How common is GLP-1 resistance? About 1 in 10 people carry the genetic variants that reduce GLP-1 drug effectiveness, according to the March 2026 Genome Medicine study. That's approximately 10% of the population.

Can I get tested for GLP-1 resistance? Not as standard care yet. The PAM gene variants can be detected through genomic testing, but no clinical test is approved specifically for predicting GLP-1 response. Expect this to change in the next few years as precision medicine for obesity develops.

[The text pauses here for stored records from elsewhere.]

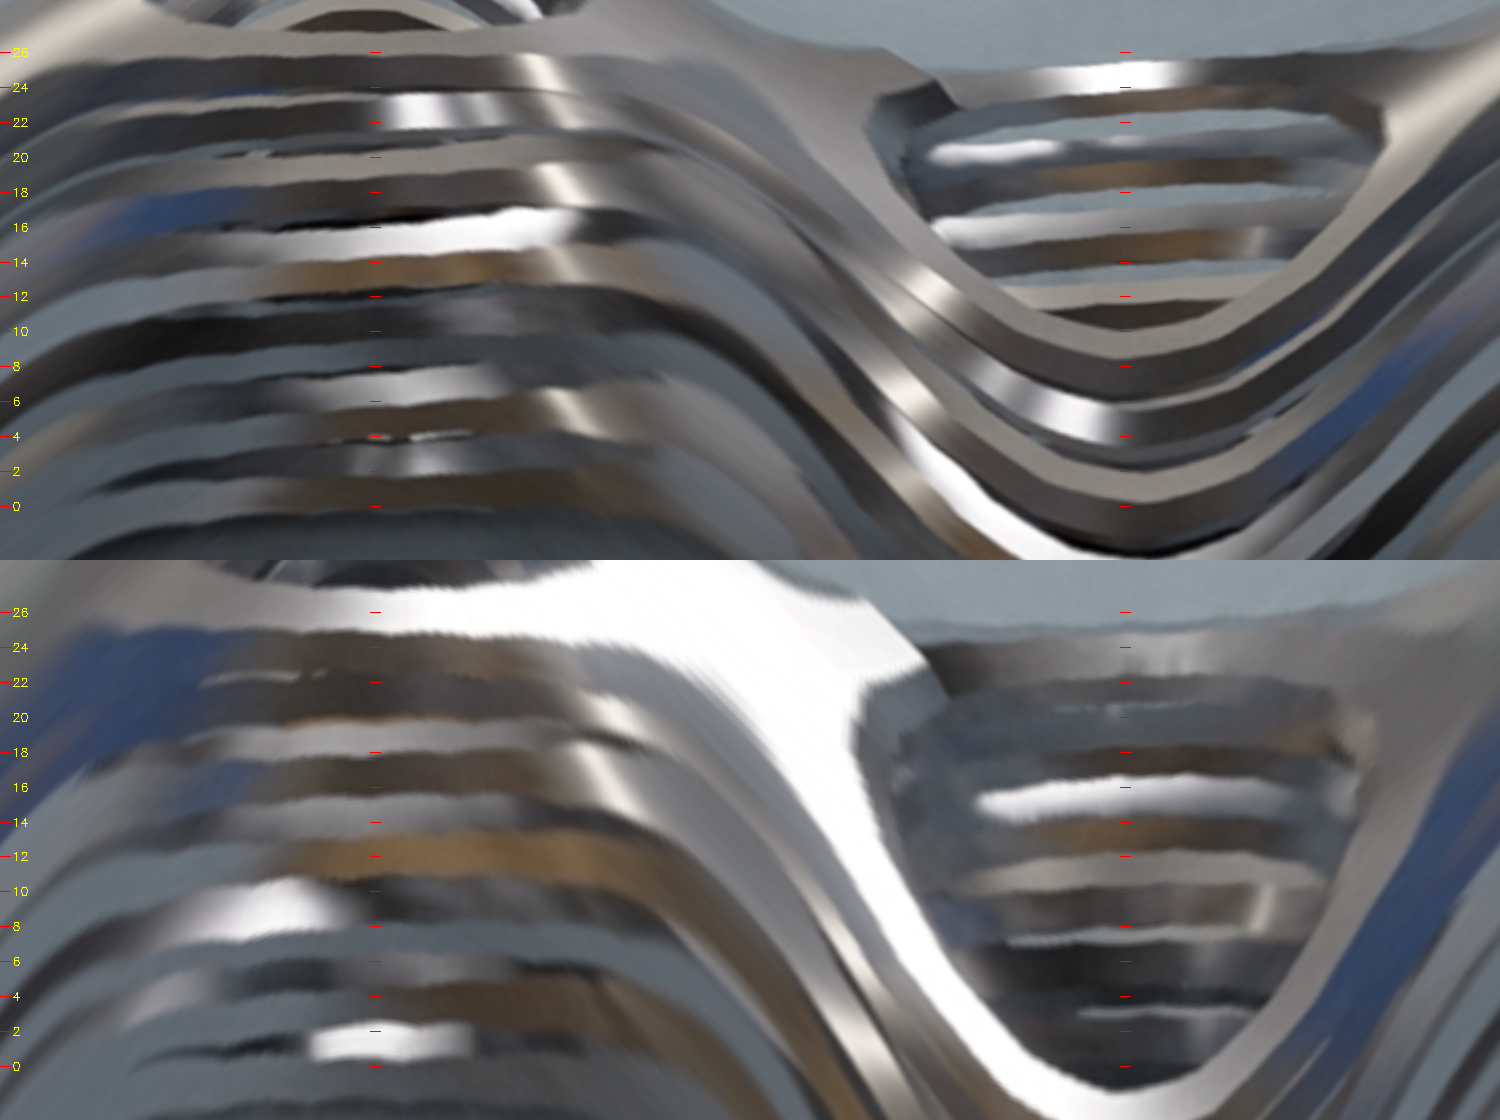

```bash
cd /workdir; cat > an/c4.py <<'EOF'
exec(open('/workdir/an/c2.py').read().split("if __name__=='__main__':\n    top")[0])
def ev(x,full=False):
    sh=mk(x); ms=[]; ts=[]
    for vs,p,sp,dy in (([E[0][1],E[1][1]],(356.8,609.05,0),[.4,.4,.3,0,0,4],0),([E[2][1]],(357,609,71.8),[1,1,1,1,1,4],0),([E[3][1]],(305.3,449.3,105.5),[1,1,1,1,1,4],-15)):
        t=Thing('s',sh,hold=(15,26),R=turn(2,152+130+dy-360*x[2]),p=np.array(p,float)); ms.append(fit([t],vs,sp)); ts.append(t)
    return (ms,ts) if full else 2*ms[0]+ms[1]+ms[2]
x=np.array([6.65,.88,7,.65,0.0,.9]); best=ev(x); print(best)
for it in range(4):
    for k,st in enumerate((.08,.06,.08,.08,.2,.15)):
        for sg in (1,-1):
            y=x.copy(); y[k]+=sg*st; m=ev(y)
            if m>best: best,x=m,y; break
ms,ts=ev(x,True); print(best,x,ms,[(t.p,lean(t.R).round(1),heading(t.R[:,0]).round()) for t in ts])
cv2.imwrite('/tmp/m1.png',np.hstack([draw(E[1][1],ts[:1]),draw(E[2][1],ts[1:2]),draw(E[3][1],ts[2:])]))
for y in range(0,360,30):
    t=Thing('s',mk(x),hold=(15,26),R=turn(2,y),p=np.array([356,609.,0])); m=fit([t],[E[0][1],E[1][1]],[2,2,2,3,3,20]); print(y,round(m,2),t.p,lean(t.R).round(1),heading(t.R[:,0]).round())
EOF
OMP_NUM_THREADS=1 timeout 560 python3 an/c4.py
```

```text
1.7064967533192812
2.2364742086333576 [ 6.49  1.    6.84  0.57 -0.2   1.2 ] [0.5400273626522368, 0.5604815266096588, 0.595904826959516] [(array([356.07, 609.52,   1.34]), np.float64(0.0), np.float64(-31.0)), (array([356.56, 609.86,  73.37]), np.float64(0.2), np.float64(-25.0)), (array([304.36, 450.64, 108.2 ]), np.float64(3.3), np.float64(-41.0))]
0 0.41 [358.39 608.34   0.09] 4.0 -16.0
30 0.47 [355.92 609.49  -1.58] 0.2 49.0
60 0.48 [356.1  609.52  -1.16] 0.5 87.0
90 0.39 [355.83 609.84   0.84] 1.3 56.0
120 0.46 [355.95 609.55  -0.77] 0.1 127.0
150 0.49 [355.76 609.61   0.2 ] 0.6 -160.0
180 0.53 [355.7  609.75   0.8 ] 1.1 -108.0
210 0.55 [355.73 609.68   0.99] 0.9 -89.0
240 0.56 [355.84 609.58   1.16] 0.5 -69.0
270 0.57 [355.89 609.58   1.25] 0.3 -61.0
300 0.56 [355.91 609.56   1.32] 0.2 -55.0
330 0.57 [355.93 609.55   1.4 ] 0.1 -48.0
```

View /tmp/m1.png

If I'm a low responder to Ozempic, will Mounjaro work for me? Possibly. Tirzepatide (Mounjaro, Zepbound) works through two pathways instead of one, so some people who don't respond to semaglutide do respond to tirzepatide. Discuss a switch with your prescriber if you've had six months of minimal response.

Does this mean GLP-1s are overrated? No. They work for the majority of people prescribed them — producing meaningful weight change for roughly 90% of users. This research explains why the remaining 10% don't see the same results.

Should I stop my medication if I suspect I'm a low responder? No. Talk to your prescriber first. Six months is the minimum honest trial. Many things look like resistance but aren't (stress, sleep, missed doses, under-titration). Rule those out with your clinical team before drawing conclusions.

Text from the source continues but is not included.